Marcel Proust, « À propos du style de Flaubert », 1920

« J’ai été stupéfait, je l’avoue, de voir traiter de peu doué pour écrire un homme qui, par l’usage entièrement nouveau et personnel qu’il a fait du passé défini, du passé indéfini, du participe présent, de certains pronoms et de certaines prépositions, a renouvelé presque autant notre vision des choses que Kant, avec ses Catégories […].

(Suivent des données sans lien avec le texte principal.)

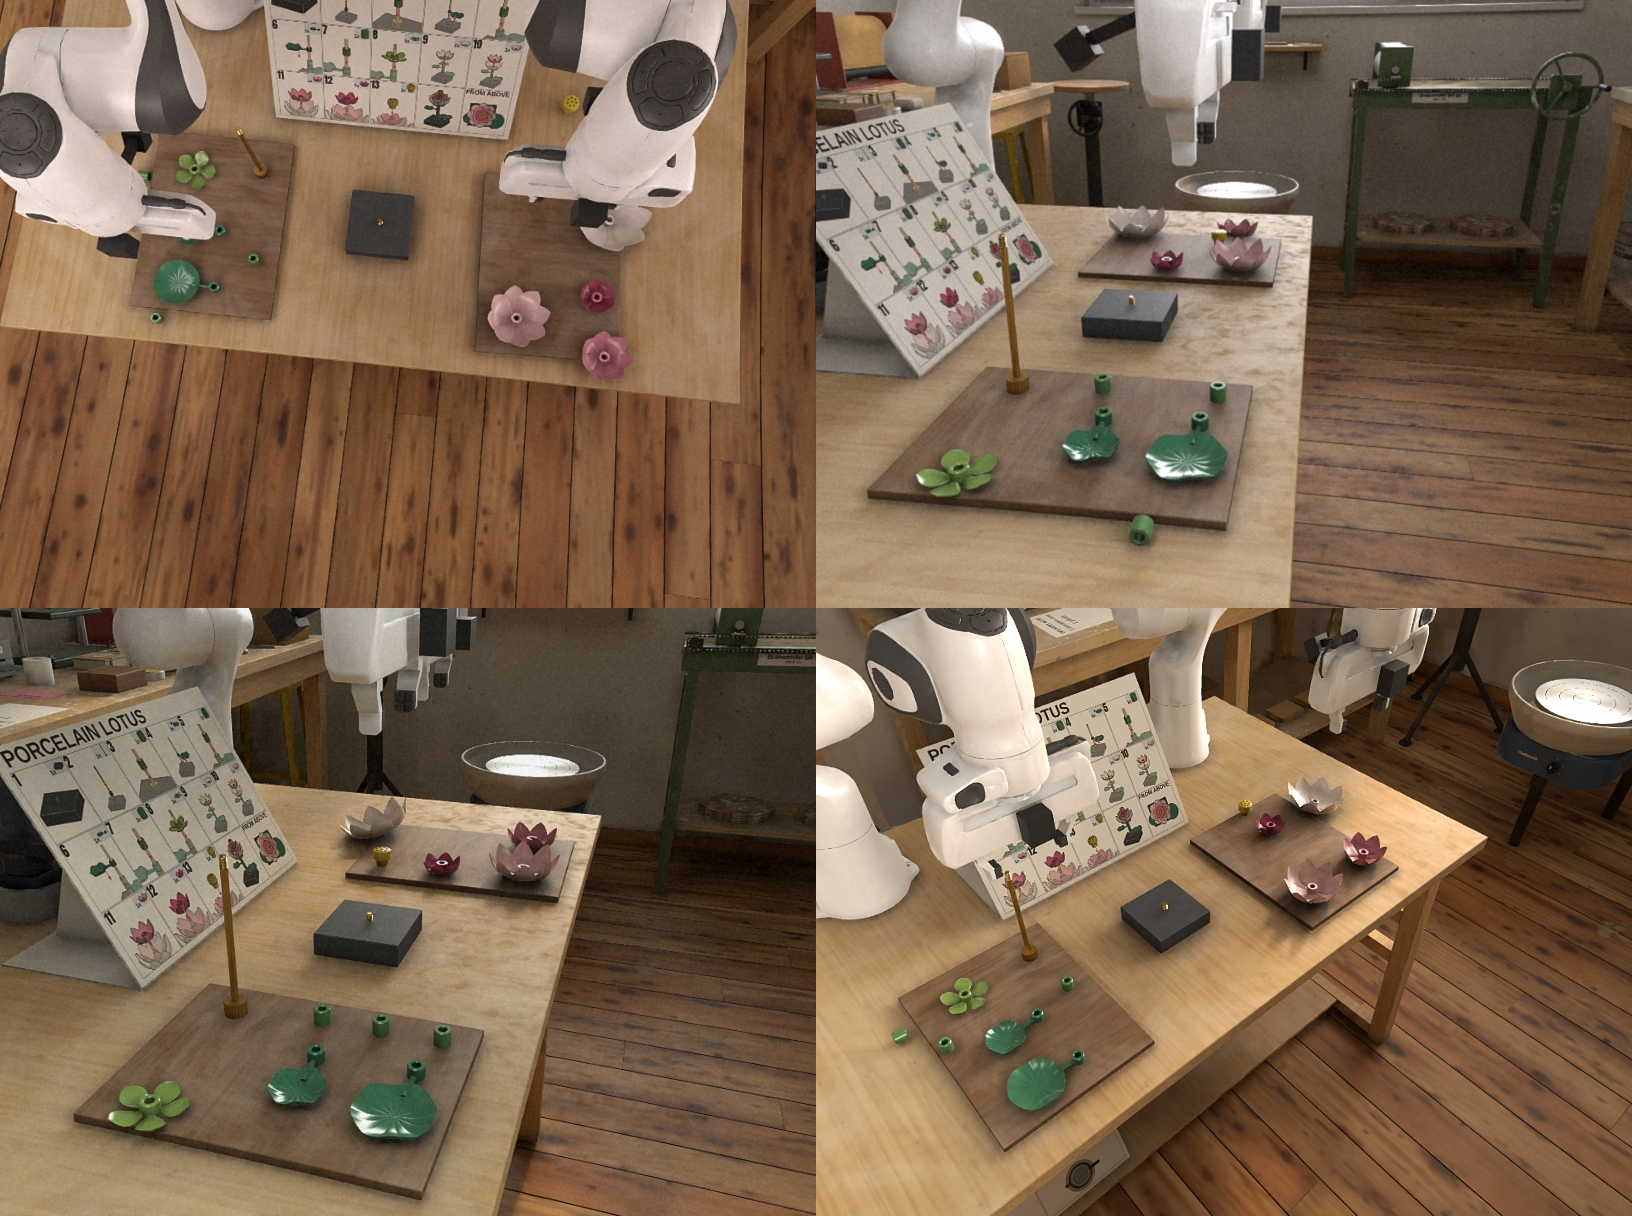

Et il n’est pas possible à qui est un jour monté sur ce grand Trottoir roulant que sont les pages de Flaubert, au défilement continu, monotone, morne, indéfini, de méconnaître qu’elles sont sans précédent dans la littérature. […] il y a une beauté grammaticale […] qui n’a rien à voir avec la correction. C’est d’une beauté de ce genre que Flaubert devait accoucher laborieusement. […]
Cet imparfait, si nouveau dans la littérature, change entièrement l’aspect des choses et des êtres, comme font une lampe qu’on a déplacée, l’arrivée dans une maison nouvelle, l’ancienne si elle est presque vide et qu’on est en plein déménagement. C’est ce genre de tristesse, fait de la rupture des habitudes et de l’irréalité du décor, que donne le style de Flaubert, ce style si nouveau quand ce ne serait que par là. Cet imparfait sert à rapporter non seulement des paroles mais toute la vie des gens. »

« À propos du style de Flaubert », Nouvelle Revue Française, janvier 1920, Contre Sainte-Beuve, pp. 586-587 et 590.